Джейк попытался улыбнуться, засмеяться. Посмотрел на потолок, попробовал покрутить головой.
— После процесса Хейли я сорвал жирный куш, целых девятьсот долларов. Я был тогда так же разорен, как сейчас, и Люсьен разрешил несколько месяцев не платить аренду.
— Он за тебя переживает, Джейк. Люсьен рассказал мне, что в свою лучшую пору являлся самым ненавистным адвокатом во всем Миссисипи, его угрожали убить, у него было мало друзей, его презирали судьи и избегали адвокаты, однако ему все это нравилось. Он наслаждался своей ролью адвоката-радикала, но к насилию против него так ни разу и не прибегли.

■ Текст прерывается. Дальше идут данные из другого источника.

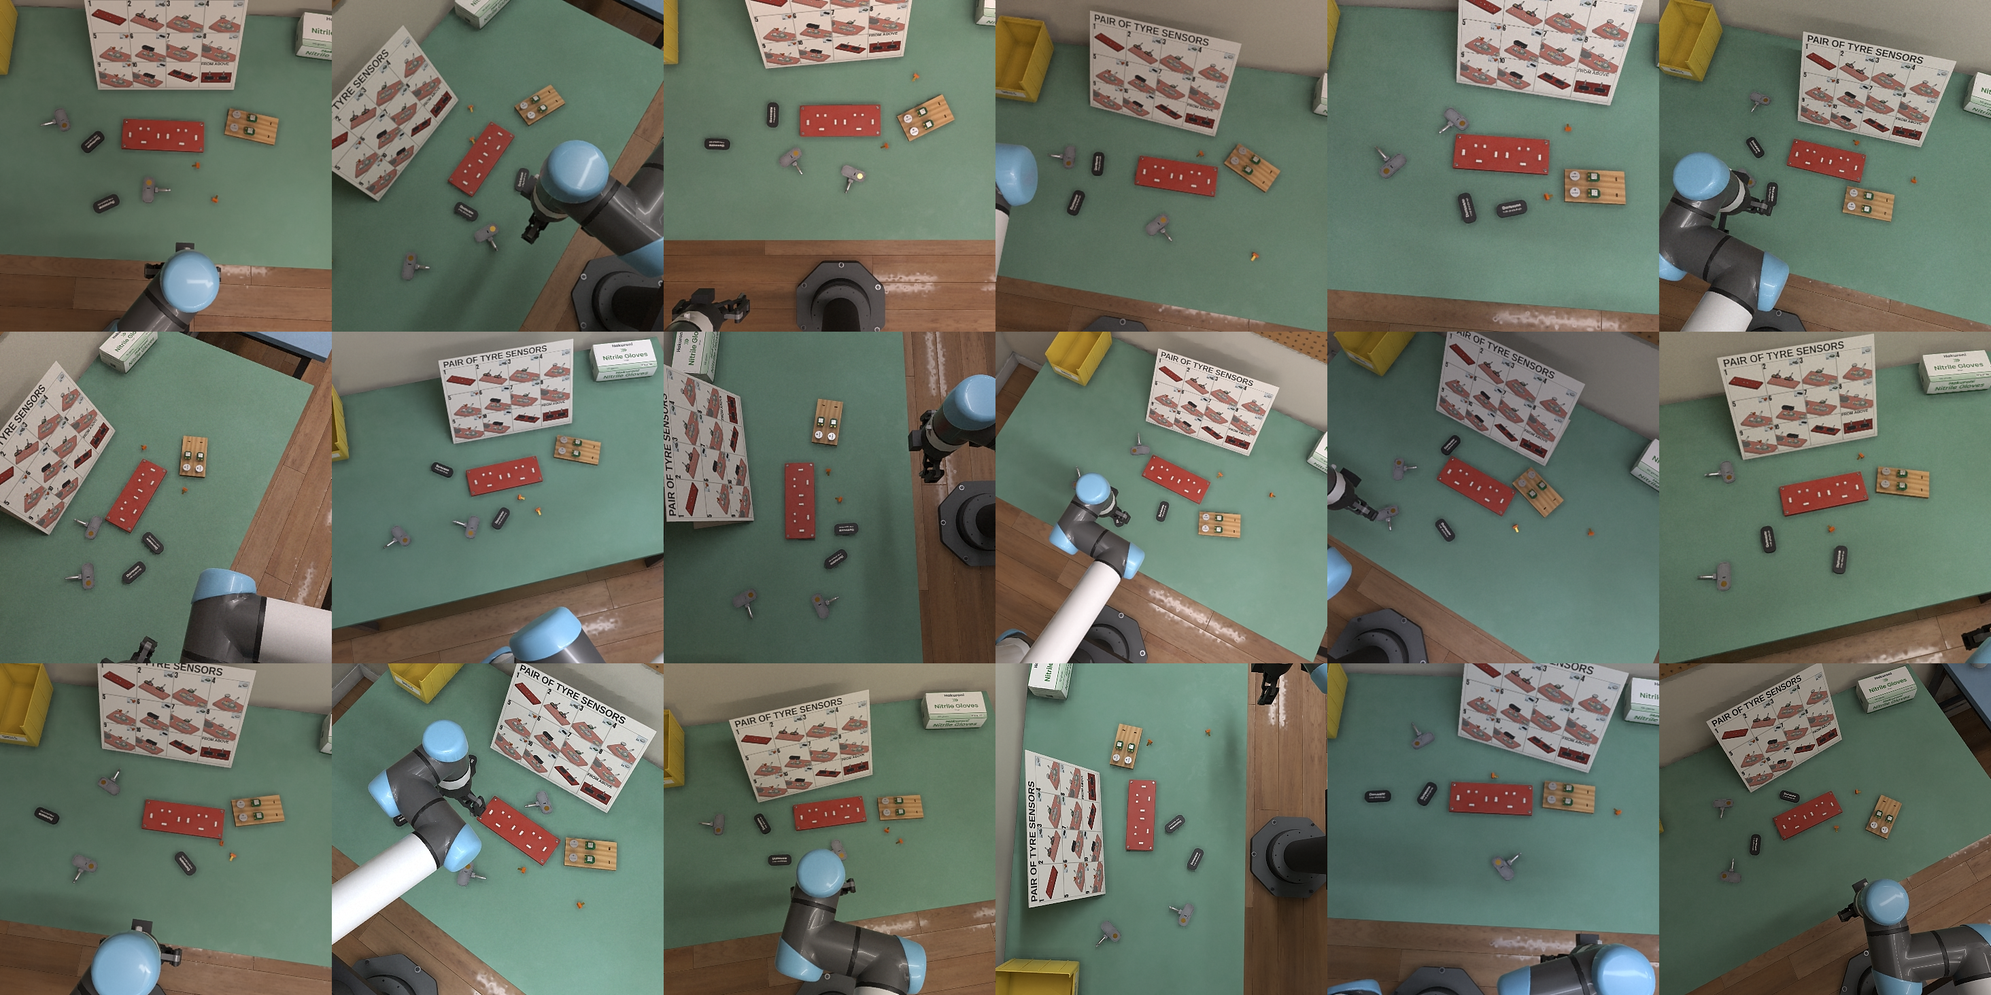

— Надеюсь, меня избили в первый и в последний раз. Я говорил с Люсьеном и знаю, что ему не безразлично. Мы выживем, Порсия. Пока процесс не завершится, тебе придется попотеть, а потом ты пойдешь учиться на юридический.
Ближе к концу дня в пятницу Джейк ковылял по крытому дворику босиком, в старой футболке и в растянутых спортивных шортах. Он очень старался сохранять мобильность и активность, давая, как велел физиотерапевт, нагрузку ногам, как вдруг с подъездной дорожки донесся стук захлопываемой автомобильной дверцы. Джейк уже почти добрался до двери, когда послышался знакомый голос:
— Привет, Джейк! — Из-за живой изгороди появился Карл Ли Хейли. — Это я, Карл Ли.
Джейк сделал попытку улыбнуться.
— Какими судьбами?
Они пожали друг другу руки.
— Решил вас проведать, — произнес Карл Ли.
Джейк указал на плетеный столик:
— Располагайся.
Они уселись в кресла, и Карл Ли сказал:
— Вид у вас еще тот.
— Да уж! Но хорошо уже то, что вид у меня хуже самочувствия. Исколошматили почем зря, ничего оригинального.
— Да, слышал. Но ведь вы поправитесь?
— Обязательно, Карл Ли, уже иду на поправку. Что привело тебя в город?
— Услышал про эту беду и забеспокоился о вас.